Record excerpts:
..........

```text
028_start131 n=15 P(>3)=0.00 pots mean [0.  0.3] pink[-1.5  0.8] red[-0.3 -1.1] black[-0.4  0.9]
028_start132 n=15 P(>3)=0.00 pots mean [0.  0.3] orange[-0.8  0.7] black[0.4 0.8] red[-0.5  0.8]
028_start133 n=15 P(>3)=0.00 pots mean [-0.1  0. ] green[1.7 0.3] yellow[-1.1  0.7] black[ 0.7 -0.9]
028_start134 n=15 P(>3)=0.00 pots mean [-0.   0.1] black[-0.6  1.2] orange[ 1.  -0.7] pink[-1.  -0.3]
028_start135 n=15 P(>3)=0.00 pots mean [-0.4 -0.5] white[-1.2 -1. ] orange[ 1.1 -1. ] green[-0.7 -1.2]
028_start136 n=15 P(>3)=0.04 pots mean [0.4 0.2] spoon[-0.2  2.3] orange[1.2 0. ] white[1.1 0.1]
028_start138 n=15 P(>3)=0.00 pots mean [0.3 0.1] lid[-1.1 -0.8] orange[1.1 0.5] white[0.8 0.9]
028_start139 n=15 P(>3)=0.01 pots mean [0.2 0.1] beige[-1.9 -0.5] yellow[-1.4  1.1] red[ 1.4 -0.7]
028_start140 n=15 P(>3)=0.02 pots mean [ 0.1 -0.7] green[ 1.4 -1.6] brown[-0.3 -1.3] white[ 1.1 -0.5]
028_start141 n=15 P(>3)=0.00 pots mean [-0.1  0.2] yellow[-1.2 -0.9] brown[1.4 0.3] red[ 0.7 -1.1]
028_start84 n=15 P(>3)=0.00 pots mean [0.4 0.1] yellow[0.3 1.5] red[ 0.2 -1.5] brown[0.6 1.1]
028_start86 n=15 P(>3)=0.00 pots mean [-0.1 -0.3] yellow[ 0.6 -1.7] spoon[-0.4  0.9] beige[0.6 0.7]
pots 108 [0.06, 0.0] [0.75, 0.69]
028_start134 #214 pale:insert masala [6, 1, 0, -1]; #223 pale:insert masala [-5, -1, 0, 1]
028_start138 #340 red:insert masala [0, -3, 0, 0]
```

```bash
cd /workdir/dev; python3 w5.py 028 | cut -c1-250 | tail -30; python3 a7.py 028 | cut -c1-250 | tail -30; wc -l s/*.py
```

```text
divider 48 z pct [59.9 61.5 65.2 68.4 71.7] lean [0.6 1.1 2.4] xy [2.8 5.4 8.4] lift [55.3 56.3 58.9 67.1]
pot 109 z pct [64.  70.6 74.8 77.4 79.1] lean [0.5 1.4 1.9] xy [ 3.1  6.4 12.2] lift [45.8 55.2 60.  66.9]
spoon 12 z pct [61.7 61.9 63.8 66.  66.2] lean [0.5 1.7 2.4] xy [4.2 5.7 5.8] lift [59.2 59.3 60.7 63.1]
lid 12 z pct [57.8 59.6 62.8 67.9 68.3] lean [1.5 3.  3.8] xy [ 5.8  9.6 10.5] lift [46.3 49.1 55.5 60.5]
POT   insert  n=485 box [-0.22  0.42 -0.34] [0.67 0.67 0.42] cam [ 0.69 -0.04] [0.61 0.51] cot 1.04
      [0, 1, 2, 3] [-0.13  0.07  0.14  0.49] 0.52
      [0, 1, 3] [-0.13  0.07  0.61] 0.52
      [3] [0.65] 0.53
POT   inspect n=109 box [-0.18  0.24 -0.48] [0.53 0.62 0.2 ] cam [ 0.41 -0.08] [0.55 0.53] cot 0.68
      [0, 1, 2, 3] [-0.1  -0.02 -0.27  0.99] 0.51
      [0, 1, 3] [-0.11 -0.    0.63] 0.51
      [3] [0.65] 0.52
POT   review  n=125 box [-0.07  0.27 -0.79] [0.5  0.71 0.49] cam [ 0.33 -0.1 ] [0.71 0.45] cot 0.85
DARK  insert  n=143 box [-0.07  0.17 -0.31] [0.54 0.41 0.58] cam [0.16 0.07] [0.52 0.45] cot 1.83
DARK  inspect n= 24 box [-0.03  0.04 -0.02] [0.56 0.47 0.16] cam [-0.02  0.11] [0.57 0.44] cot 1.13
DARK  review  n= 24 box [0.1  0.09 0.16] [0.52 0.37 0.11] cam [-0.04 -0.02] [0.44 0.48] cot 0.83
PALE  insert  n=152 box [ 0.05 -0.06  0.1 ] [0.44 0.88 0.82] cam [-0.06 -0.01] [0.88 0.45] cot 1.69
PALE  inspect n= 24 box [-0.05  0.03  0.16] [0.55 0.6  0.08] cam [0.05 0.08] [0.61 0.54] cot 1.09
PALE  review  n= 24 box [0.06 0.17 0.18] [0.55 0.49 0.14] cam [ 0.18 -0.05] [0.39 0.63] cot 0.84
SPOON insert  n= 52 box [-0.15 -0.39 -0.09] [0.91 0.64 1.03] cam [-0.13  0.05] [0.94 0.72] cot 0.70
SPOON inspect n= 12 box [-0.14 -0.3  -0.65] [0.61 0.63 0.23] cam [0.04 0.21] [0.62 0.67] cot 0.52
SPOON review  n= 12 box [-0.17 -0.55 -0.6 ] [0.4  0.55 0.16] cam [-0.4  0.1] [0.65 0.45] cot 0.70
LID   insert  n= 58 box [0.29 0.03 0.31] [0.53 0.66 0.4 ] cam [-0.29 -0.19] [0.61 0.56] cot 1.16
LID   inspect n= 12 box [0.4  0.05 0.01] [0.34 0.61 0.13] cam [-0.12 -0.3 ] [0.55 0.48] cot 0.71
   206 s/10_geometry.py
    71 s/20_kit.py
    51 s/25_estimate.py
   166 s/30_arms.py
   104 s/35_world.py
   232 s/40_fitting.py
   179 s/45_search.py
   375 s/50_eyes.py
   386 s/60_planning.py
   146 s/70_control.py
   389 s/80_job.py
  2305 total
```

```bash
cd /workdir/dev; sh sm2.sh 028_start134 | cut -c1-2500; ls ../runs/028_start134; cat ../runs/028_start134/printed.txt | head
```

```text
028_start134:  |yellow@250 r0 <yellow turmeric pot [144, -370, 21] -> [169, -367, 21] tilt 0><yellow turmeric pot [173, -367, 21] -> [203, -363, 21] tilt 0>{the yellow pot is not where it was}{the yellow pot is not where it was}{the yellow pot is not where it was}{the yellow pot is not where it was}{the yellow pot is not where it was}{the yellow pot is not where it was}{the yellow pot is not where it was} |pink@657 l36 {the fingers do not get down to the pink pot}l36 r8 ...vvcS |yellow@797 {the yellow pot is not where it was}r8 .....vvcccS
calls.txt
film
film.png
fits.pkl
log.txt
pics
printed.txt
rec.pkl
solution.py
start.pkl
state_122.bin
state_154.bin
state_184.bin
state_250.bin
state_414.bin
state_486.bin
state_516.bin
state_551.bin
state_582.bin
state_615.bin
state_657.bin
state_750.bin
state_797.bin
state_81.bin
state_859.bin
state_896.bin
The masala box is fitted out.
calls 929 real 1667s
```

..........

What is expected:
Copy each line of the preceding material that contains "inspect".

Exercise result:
POT   inspect n=109 box [-0.18  0.24 -0.48] [0.53 0.62 0.2 ] cam [ 0.41 -0.08] [0.55 0.53] cot 0.68
DARK  inspect n= 24 box [-0.03  0.04 -0.02] [0.56 0.47 0.16] cam [-0.02  0.11] [0.57 0.44] cot 1.13
PALE  inspect n= 24 box [-0.05  0.03  0.16] [0.55 0.6  0.08] cam [0.05 0.08] [0.61 0.54] cot 1.09
SPOON inspect n= 12 box [-0.14 -0.3  -0.65] [0.61 0.63 0.23] cam [0.04 0.21] [0.62 0.67] cot 0.52
LID   inspect n= 12 box [0.4  0.05 0.01] [0.34 0.61 0.13] cam [-0.12 -0.3 ] [0.55 0.48] cot 0.71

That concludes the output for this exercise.